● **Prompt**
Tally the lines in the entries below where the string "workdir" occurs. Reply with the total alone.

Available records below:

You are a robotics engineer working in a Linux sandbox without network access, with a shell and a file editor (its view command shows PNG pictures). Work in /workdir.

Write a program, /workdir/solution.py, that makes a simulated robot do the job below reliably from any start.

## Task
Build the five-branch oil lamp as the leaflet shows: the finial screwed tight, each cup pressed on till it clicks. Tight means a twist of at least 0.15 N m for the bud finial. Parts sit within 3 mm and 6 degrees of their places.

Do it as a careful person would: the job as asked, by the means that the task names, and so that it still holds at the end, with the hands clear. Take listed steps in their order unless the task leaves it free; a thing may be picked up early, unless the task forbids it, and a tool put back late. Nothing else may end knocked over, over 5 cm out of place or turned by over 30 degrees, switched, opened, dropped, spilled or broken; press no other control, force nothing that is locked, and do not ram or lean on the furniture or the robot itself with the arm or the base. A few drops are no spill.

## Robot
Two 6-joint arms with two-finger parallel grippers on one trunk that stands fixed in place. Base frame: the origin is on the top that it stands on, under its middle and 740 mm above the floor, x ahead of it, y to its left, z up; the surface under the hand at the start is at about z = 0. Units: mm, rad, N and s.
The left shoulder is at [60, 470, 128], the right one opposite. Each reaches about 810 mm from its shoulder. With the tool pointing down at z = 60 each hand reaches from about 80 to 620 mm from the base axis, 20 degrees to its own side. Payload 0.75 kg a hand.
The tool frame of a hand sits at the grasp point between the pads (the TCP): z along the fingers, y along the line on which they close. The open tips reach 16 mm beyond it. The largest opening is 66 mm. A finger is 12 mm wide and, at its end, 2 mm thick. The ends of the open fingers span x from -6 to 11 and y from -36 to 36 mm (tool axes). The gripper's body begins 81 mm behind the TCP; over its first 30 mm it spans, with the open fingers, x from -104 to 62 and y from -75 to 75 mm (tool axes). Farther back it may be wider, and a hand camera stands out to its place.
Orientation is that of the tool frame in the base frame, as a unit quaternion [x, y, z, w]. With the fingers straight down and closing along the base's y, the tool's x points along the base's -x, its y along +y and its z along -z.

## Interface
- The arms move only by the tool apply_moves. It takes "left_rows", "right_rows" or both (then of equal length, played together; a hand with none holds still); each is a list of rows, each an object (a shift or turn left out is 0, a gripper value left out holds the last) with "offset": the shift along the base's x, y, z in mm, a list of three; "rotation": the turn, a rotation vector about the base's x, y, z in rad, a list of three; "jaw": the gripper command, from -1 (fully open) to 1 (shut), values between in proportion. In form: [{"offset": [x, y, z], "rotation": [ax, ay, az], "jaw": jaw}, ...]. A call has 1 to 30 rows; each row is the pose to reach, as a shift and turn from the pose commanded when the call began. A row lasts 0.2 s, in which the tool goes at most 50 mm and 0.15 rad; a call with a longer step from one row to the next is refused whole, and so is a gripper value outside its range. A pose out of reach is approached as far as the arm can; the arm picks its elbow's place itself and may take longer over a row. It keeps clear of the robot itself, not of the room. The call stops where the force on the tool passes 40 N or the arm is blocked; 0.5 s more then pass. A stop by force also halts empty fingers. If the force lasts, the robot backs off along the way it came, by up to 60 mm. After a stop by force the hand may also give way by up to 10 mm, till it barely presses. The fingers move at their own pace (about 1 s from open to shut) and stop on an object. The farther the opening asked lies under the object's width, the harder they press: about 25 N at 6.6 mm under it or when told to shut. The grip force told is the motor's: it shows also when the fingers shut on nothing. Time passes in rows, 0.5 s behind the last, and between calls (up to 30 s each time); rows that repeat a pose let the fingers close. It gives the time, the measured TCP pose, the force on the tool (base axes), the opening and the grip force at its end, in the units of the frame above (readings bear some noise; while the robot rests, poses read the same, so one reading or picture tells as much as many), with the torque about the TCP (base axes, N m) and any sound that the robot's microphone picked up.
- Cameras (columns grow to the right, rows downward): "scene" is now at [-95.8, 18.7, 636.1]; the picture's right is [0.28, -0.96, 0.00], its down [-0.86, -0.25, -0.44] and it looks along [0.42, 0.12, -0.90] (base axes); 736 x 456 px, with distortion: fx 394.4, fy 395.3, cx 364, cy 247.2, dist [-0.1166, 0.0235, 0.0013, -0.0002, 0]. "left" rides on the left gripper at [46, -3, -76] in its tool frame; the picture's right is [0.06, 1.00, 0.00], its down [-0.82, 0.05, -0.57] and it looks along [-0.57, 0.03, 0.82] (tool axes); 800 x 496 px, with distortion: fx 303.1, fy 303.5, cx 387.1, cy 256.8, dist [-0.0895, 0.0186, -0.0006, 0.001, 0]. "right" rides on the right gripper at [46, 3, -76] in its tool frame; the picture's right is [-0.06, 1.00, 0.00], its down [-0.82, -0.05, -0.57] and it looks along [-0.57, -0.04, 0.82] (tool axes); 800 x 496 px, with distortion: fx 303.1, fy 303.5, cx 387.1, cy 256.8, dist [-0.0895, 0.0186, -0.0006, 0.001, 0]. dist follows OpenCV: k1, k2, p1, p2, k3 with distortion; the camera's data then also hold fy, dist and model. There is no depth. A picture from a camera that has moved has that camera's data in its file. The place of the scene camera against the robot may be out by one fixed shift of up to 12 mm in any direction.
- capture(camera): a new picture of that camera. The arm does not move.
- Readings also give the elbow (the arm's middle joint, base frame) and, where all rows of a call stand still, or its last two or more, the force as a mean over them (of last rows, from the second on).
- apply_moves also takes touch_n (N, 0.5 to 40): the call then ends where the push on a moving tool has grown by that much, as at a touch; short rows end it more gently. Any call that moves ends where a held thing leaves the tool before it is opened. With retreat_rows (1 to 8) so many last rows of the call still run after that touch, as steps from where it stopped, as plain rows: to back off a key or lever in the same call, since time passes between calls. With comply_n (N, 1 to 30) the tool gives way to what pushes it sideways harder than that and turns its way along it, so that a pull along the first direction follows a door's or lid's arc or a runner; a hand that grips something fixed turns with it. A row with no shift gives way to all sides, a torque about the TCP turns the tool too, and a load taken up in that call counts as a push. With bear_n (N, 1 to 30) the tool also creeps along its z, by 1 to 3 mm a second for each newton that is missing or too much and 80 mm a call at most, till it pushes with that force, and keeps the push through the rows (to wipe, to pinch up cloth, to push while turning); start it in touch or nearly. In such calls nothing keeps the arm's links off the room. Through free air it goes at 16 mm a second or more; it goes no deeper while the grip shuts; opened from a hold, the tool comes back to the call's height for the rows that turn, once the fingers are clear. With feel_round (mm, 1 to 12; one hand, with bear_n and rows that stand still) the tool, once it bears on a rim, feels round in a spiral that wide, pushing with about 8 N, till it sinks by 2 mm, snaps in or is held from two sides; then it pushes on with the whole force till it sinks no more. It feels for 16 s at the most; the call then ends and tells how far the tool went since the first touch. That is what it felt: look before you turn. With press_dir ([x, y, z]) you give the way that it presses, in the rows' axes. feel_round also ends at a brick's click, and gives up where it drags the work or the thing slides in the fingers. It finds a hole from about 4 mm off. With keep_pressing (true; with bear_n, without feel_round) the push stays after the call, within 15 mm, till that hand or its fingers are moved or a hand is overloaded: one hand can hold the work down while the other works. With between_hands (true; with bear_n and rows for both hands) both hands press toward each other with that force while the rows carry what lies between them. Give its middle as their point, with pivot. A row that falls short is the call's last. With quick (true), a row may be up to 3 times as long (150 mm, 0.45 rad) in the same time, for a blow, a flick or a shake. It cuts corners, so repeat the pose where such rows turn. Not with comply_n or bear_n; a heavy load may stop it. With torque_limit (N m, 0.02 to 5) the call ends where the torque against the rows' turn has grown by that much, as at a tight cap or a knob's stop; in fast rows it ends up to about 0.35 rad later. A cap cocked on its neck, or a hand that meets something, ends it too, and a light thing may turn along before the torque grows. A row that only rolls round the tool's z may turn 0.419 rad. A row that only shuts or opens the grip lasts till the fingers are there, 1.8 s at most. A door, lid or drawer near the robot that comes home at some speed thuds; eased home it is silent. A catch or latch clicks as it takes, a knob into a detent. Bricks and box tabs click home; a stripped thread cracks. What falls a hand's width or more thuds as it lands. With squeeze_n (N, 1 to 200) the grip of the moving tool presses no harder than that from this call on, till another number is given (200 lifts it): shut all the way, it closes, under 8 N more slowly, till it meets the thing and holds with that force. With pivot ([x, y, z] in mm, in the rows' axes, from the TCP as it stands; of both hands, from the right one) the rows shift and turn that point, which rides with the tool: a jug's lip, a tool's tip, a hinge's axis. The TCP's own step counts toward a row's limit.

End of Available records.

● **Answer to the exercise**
2